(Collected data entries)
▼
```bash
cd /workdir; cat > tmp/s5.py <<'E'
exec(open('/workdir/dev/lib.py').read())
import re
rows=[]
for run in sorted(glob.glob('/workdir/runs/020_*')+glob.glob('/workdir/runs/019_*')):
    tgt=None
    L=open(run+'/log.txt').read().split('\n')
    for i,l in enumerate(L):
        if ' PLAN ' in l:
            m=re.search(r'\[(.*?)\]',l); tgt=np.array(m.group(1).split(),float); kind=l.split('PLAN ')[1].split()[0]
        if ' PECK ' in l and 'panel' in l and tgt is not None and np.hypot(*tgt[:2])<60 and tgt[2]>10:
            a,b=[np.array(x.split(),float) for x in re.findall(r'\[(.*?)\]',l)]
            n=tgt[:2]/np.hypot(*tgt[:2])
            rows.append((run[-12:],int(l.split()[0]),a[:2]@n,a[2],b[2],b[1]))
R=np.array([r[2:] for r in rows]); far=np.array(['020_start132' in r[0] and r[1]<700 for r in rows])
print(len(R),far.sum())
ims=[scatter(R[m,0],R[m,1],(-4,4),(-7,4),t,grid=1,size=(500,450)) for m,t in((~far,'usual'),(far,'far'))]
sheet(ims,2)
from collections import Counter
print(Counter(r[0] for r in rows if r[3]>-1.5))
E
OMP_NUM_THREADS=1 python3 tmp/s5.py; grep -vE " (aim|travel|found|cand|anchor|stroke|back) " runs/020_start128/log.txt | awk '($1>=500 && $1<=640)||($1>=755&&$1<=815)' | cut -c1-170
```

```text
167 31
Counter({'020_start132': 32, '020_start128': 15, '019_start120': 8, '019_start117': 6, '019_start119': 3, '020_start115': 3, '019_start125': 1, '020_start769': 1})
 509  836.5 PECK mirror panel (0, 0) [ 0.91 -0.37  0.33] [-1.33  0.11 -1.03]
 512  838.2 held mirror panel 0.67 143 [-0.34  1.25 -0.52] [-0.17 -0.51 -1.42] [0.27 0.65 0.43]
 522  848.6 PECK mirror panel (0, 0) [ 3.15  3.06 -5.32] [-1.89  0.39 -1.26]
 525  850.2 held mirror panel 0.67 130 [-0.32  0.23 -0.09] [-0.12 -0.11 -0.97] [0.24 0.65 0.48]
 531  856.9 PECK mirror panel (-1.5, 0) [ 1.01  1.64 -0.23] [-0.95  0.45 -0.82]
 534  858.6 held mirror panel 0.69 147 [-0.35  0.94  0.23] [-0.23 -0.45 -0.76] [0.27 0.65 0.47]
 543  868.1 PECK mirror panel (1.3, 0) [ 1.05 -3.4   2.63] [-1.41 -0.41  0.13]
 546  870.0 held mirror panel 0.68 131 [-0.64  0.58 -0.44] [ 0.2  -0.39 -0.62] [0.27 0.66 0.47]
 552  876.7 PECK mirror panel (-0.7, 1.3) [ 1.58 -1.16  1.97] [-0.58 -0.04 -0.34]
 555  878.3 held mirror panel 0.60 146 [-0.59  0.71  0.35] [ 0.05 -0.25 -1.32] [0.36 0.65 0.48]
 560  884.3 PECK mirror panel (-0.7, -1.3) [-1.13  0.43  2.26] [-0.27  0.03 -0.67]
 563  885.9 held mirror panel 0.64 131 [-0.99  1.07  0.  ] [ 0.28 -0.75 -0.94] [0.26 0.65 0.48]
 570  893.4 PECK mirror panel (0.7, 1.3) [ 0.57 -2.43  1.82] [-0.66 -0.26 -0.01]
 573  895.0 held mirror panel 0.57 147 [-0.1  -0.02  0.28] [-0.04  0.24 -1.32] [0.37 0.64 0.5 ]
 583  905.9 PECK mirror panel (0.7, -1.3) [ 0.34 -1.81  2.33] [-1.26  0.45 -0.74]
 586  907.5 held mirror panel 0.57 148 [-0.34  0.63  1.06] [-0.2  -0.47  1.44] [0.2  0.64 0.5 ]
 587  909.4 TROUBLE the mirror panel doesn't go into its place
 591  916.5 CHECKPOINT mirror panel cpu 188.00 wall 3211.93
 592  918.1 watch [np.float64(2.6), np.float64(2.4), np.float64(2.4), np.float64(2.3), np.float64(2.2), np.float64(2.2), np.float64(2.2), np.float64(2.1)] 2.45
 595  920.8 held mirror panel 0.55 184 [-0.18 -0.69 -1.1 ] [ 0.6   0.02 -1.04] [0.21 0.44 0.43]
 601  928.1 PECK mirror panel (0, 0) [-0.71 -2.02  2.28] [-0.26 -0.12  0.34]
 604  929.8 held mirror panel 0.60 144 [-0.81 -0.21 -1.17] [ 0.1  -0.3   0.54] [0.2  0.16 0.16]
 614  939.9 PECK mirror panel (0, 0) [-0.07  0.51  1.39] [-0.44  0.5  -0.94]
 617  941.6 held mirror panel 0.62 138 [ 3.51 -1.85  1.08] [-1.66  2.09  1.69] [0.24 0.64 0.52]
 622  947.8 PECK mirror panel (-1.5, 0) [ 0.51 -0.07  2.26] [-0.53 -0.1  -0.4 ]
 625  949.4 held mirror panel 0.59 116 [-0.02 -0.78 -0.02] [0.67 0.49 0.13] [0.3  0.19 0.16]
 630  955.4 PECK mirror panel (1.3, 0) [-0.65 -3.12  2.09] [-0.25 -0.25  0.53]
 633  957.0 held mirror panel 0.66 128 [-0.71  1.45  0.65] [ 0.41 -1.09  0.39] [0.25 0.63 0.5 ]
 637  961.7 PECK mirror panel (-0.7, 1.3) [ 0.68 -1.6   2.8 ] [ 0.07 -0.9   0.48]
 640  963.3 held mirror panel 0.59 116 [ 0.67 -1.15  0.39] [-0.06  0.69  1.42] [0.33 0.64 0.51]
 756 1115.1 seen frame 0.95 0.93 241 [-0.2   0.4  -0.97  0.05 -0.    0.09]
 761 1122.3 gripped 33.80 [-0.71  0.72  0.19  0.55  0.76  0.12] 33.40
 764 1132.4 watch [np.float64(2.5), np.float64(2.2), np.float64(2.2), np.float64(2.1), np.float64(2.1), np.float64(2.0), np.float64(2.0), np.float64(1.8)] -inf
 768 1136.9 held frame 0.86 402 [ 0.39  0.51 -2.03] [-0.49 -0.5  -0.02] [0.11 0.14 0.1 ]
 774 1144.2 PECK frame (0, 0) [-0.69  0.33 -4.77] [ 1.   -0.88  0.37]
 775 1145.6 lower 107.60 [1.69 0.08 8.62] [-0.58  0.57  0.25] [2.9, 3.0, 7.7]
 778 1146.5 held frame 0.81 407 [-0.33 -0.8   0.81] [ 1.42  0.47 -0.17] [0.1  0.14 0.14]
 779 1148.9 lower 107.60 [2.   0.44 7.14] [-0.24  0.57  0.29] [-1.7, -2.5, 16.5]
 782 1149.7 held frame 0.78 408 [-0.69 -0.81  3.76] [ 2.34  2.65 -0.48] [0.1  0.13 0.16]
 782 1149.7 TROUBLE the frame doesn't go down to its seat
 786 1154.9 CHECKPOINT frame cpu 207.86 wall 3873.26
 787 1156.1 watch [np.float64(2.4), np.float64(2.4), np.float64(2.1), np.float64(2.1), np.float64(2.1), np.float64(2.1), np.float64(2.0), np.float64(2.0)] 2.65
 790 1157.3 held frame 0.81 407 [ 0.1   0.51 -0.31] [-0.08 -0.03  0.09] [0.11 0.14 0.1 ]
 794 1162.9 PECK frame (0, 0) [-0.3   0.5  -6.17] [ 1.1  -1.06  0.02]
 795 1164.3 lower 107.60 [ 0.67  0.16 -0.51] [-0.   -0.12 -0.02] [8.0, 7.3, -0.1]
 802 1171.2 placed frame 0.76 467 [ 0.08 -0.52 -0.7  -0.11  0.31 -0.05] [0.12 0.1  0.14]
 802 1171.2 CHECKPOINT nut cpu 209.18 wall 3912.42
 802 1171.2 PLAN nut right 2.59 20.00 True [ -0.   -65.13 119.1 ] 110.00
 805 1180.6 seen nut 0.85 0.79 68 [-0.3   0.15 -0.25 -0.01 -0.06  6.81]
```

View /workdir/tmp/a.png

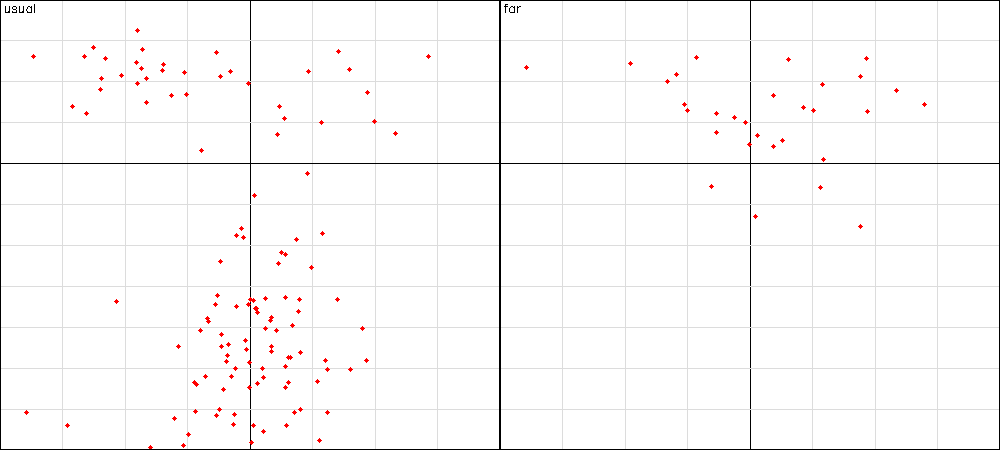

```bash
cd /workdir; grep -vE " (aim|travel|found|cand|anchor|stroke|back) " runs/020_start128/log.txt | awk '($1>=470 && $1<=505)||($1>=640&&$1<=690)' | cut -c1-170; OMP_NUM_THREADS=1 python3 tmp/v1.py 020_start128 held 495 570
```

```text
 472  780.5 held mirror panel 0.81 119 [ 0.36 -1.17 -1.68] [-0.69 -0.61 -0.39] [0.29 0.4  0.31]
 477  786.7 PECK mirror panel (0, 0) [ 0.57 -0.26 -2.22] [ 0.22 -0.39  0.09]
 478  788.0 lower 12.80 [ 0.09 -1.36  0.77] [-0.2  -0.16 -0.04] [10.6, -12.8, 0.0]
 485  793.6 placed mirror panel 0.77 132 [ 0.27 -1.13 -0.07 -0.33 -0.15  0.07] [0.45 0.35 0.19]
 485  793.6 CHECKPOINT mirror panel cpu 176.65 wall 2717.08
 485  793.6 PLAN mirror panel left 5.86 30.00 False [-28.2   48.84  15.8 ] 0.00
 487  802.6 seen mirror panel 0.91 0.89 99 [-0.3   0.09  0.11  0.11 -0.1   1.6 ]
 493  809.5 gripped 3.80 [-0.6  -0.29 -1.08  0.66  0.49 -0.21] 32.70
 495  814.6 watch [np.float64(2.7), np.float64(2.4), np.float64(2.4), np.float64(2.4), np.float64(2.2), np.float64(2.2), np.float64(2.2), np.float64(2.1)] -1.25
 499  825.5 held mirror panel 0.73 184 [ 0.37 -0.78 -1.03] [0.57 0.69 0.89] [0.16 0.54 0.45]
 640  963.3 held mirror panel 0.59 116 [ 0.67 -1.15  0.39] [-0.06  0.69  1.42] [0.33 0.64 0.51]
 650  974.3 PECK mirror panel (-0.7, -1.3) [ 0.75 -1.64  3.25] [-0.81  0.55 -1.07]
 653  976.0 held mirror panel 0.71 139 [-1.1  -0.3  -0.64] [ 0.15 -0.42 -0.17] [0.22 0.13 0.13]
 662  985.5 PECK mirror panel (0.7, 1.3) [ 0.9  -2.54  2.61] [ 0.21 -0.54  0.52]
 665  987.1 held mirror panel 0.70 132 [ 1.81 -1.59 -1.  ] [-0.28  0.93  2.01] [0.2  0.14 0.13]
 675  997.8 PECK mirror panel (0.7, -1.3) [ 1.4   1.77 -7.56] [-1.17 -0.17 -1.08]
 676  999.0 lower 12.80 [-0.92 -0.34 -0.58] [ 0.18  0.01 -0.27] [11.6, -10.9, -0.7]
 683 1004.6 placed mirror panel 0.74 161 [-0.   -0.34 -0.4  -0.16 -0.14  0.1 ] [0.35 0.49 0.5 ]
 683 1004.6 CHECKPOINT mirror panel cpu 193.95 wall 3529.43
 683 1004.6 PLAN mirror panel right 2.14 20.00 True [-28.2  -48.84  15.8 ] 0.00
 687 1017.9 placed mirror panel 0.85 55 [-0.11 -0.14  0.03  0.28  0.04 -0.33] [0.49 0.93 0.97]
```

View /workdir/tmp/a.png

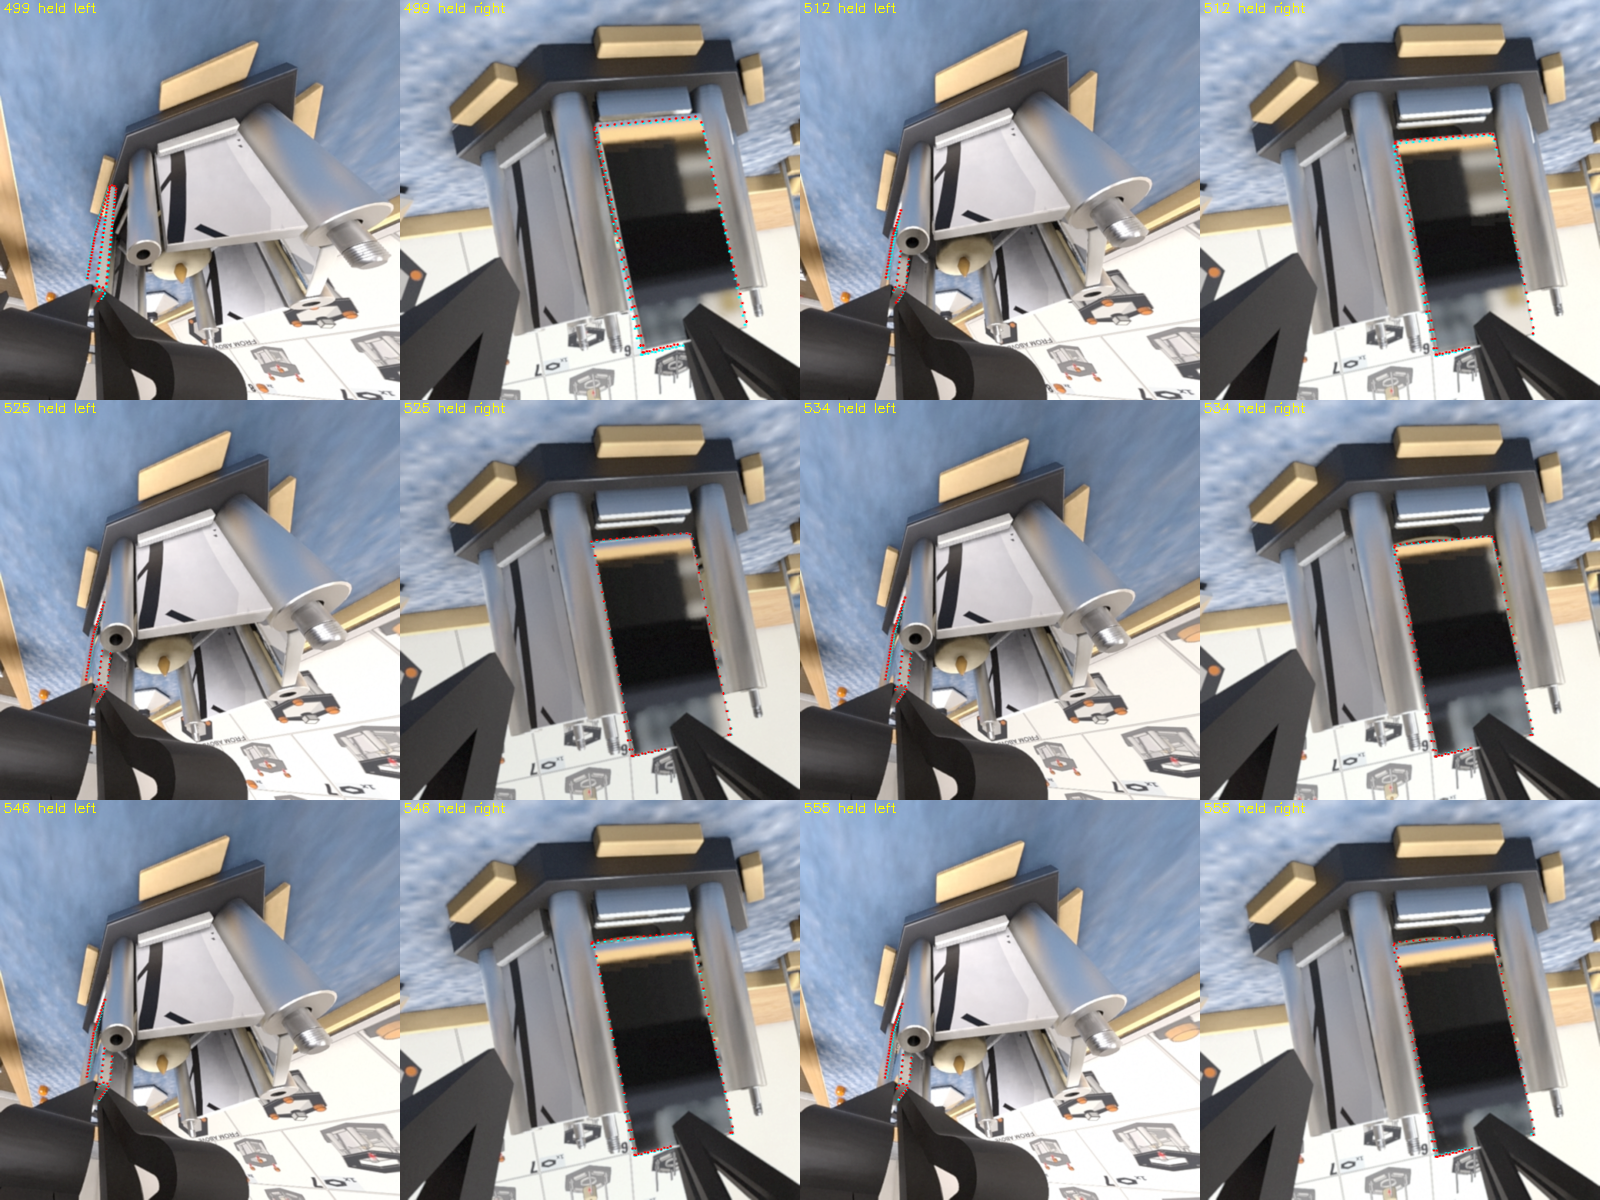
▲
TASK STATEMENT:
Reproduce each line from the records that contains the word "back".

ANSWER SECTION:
OMP_NUM_THREADS=1 python3 tmp/s5.py; grep -vE " (aim|travel|found|cand|anchor|stroke|back) " runs/020_start128/log.txt | awk '($1>=500 && $1<=640)||($1>=755&&$1<=815)' | cut -c1-170
cd /workdir; grep -vE " (aim|travel|found|cand|anchor|stroke|back) " runs/020_start128/log.txt | awk '($1>=470 && $1<=505)||($1>=640&&$1<=690)' | cut -c1-170; OMP_NUM_THREADS=1 python3 tmp/v1.py 020_start128 held 495 570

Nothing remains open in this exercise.